— Ну, что речёшь, княже, кто в вашем состязании щедростью паче иных отличился? — спросил я, лениво перебрав пальцами по подлокотнику.
Вопрос, брошенный в тишину, прозвучал до обидного легко, почти небрежно. Но я видел, как вздрогнул Шуйский, как дёрнулся его острый кадык. Он, как никто другой, понимал, какой вес и потаённый смысл был вложен в эти простые, будничные слова. Я говорил о том подобии конкурса, что объявил на похоронах матери.

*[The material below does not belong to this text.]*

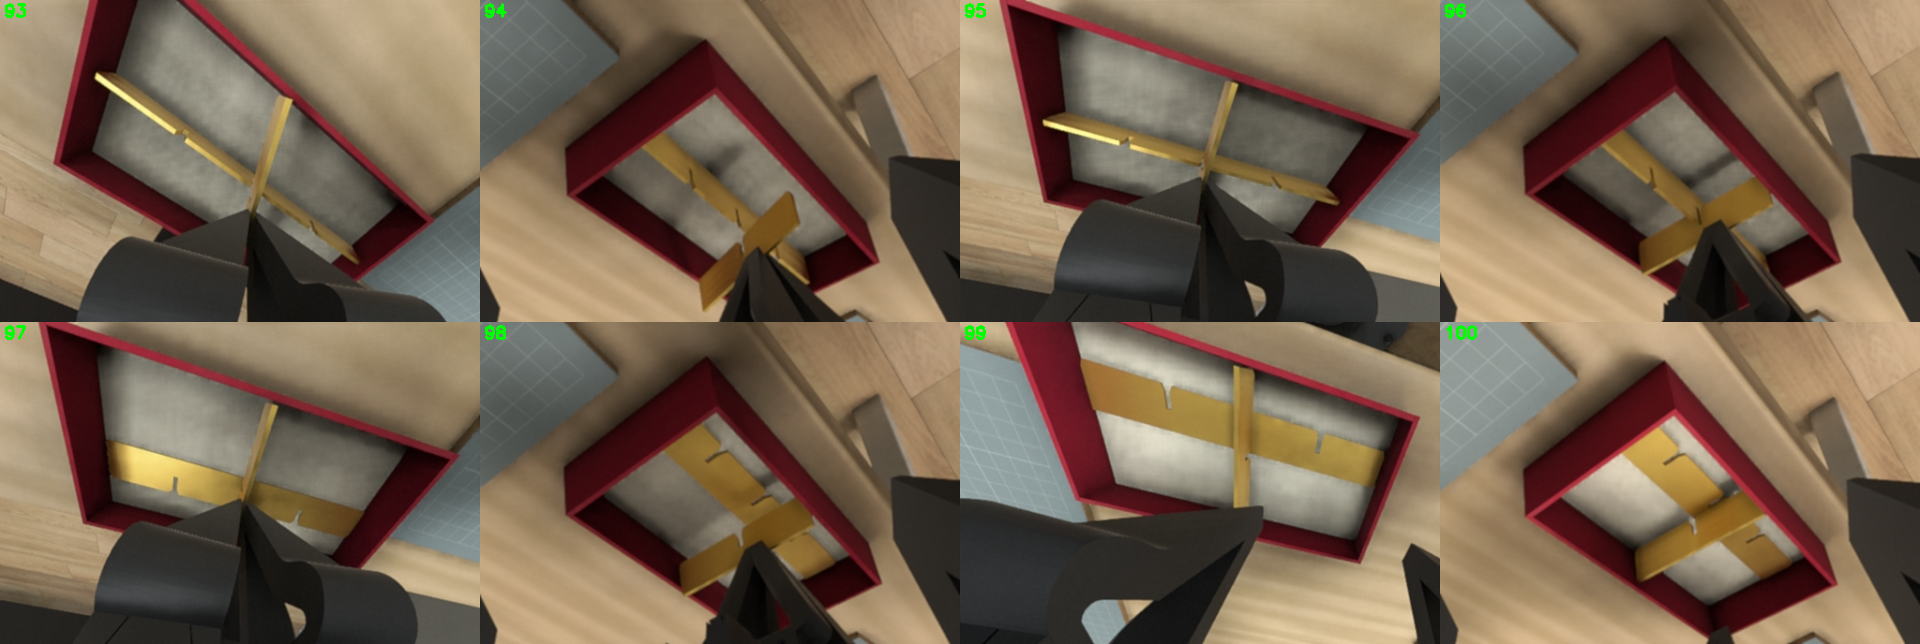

Тогда, по дороге до земляного вала, я пообещал свою особую милость и близость к трону тому из бояр, кто проявит больше рвения, подберёт и выкупит у семей или общин больше всего здоровых и смышлёных детей.
— Твоего суда здесь потребно, государь, — наконец вымолвил он, и голос его, ещё не оправившийся от пережитого унижения, прозвучал глухо и надтреснуто. Он тщательно взвешивал каждое слово, боясь неосторожным намёком навлечь на себя мой гнев. — Все мы радели исполнить волю твою…
— Ой ли? — я усмехнулся, глядя в его опущенное к полу лицо. — Аз ведь и так, и эдак рассудить волен. Могу по правде, а могу и по суду своему. И не завсегда, княже, то одно и то же есть.
Фраза повисла в воздухе, двусмысленная, как яд в чаше с вином, намеренно неоднозначная. Это было напоминание: моя правда — единственная, что имеет значение. Шуйский понял намёк мгновенно. Он качнулся вперёд, собираясь вновь рухнуть на колени, изобразить на лице всю скорбь и покорность мира.
— Всякое слово твоё праведно и закон есть для всех холопов твоих! — торопливо забормотал он, но я остановил это представление нетерпеливым жестом.
— Полно. Стань прямо. Не суетись, Васька. Не любы мне сии поклоны лицедейские. Больно мягко стелешь, — я небрежно махнул рукой, отметая дешёвую лесть, как надоедливую муху, и всё моё лицо выражало скуку и усталость от этих боярских игрищ. Я видел его насквозь, читая и страх, и затаённую гордость, и жгучее желание возвыситься над соперником. — Да не в том суть. Ближе к делу. Кого ж судить меня просишь? С кем ты ни казною, ни силою сладить не сумел?
Он на мгновение закусил губу, но, повинуясь моему прямому приказу, выговорил, нехотя и с плохо скрываемым пренебрежением:
— Меня, государь, и Ивана Фёдоровича Овчину-Телепнева-Оболенского…
Князь произнёс полное имя своего оппонента с лёгким, но отчётливо ядовитым презрением в голосе, словно произносил не имя, а список прегрешений. Я услышал и уловил эту нотку, этот едва заметный оттенок ненависти.
— Позови, — ровным голосом приказал я Шигоне. Мой верный дядька, всё это время стоявший позади меня у стены, неслышный и неподвижный, словно вытесанный из тёмного дуба, тотчас беззвучно поклонился и скользнул к выходу, готовый исполнить любой мой приказ в то же мгновение, как он будет отдан.
Шигона вышел. В палате снова повисла тишина, но уже иная — не звенящая, а вязкая, заполненная униженным присутствием Шуйского. Князь стоял, втянув голову в плечи, словно боялся, что потолок обрушится именно на него. Он превратился в собственную сгорбленную тень, низведённый до уровня мебели, до предмета, ожидающего своей участи. Его взгляд был прикован к персидским узорам ковра, словно он пытался отыскать в замысловатом орнаменте спасение или хотя бы забвение. Он не шевелился. Он дышал так тихо, что казалось, вовсе перестал.